Grundsätzlich lässt sich festhalten, dass die Leipziger Buchmesse im März der etwas größere Spaß ist. Sie ist jünger, hipper, abwechslungsreicher und Antiquariate verkaufen stinknormale Bücher zum Spottpreis. Letzteres gibt es in Frankfurt nur außerhalb der Messe auf irgendeinem Platz neben der Straßenbahnhaltestelle, ich hab es erst am letzten Tag bei der Abfahrt entdeckt. Die Buchmesse in Frankfurt ist vielmehr auf Fachleute ausgerichtet. Wer irgendwie dazu gehört, darf sich jedoch auf interessante Diskussionen von Autor_innen über die Themen der Zeit (Russland oder Flucht zum Beispiel) freuen. Auch die Interviews sind durch das etwas kleinere Publikum auf Sitzgelegenheiten länger auszuhalten, als sie es in Leipzig im Stehen gewesen sind.

Diskursinteressierte finden sich also eher in Frankfurt wieder. Ein abwechslungsreiches Wochenende gestaltet sich in Leipzig dagegen besser und vor allem günstiger, auch außerhalb der Messe. Frankfurts Messe ist am Ende doch irgendwie mehr (geistige) Arbeit als reines Vergnügen. Daher freue ich mich jetzt erstmal auf den März in Leipzig. Aber nicht nur wegen der kostenlosen Garderobe.

[Nachtrag 17.10.15: Der Samstag in Frankfurt ändert alles. Die Congress-Halle wird zur ComiCon, aber kleiner als in Leipzig. Endlich wird die Buchmesse jung und hipp. Und mit deutlich weniger pädophil anmutenden Fotografen. Einfach, weil die Messe eigentlich nicht für derarttige Subkulturen ausgerichtet ist, sie gehören jdoch irgendwie dazu. Wie in Leipzig ist es am Wochenende kaum auszuhalten. Gegenüber des taz.-Standes versperren 100 Leute den Gang, um Daniela Katzenberger beim Signieren zu begutachten, als sähen sie einen Gorilla im Zoo, der sich am Sack kratzt. Die Messe wird am Wochenende zum puren Stress. Mir wird die Leipziger Buchmesse am Werktag zum Sehnsuchtsort.]

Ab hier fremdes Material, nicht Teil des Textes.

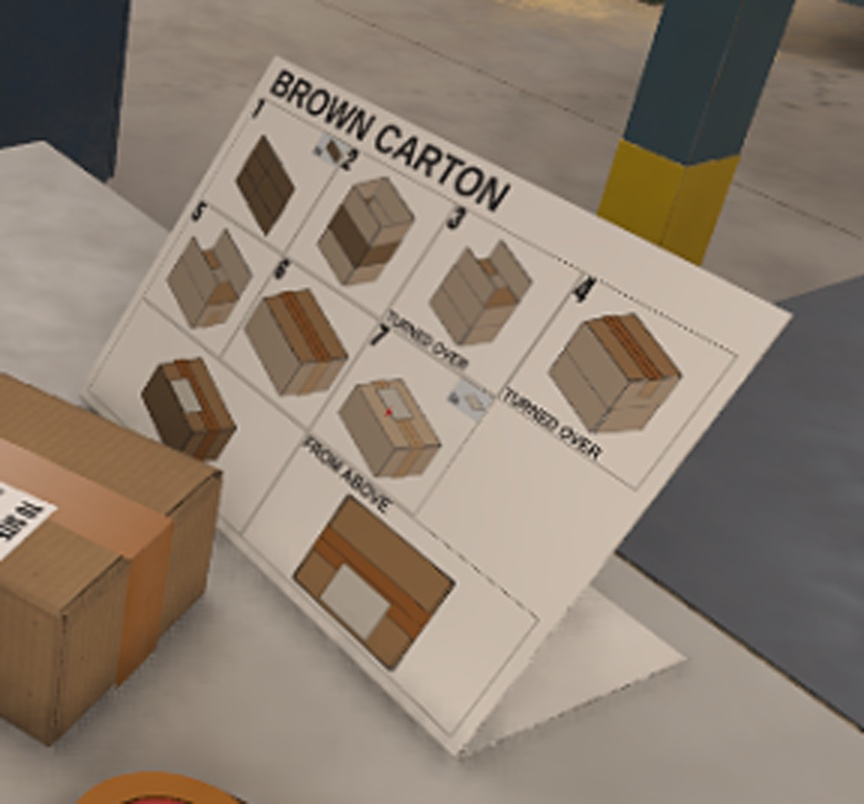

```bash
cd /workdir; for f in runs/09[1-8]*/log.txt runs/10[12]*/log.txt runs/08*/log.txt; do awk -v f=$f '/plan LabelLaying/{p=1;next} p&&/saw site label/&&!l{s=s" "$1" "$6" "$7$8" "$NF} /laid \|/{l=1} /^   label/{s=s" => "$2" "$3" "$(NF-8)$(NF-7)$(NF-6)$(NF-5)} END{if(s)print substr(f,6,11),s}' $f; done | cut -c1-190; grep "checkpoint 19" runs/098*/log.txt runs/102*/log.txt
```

Wer gilt als Fachbesucher Buchmesse?

Sie sind Fachbesucher*in, wenn Sie sich professionell mit Entwicklung, Herstellung, Produktion, Vertrieb, Vermittlung von gedruckten und elektronischen Medien sowie Kunst oder Antiquariat befassen oder im Bereich Bildung tätig sind.

Welche Autoren sind auf der Leipziger Buchmesse 2022?

Der israelische Schriftsteller Tomer Gardi, Sachbuch-Autorin Uljana Wolf und Übersetzerin Anne Weber bekamen den Preis der Leipziger Buchmesse 2022.

Wer kommt zur Buchmesse 2022?

Anders als in der vergangenen Woche angekündigt, wird Olena Selenska, Ehefrau des ukrainischen Präsidenten Wolodymyr Selenskyi, persönlich an der Veranstaltung BRIGITTE LIVE auf der Frankfurter Buchmesse teilnehmen.

Wie viele Besucher hat die Leipziger Buchmesse?

Besucher auf der Leipziger Buchmesse bis 2022. Im Jahr 2019 wurden rund 286.000 Besucher auf dem Messegelände in Leipzig gezählt und somit ein neuer Besucherrekord im betrachteten Zeitraum aufgestellt. In den Jahren 2020 bis 2022 musste die Leipziger Buchmesse aufgrund der Corona-Pandemie abgesagt werden.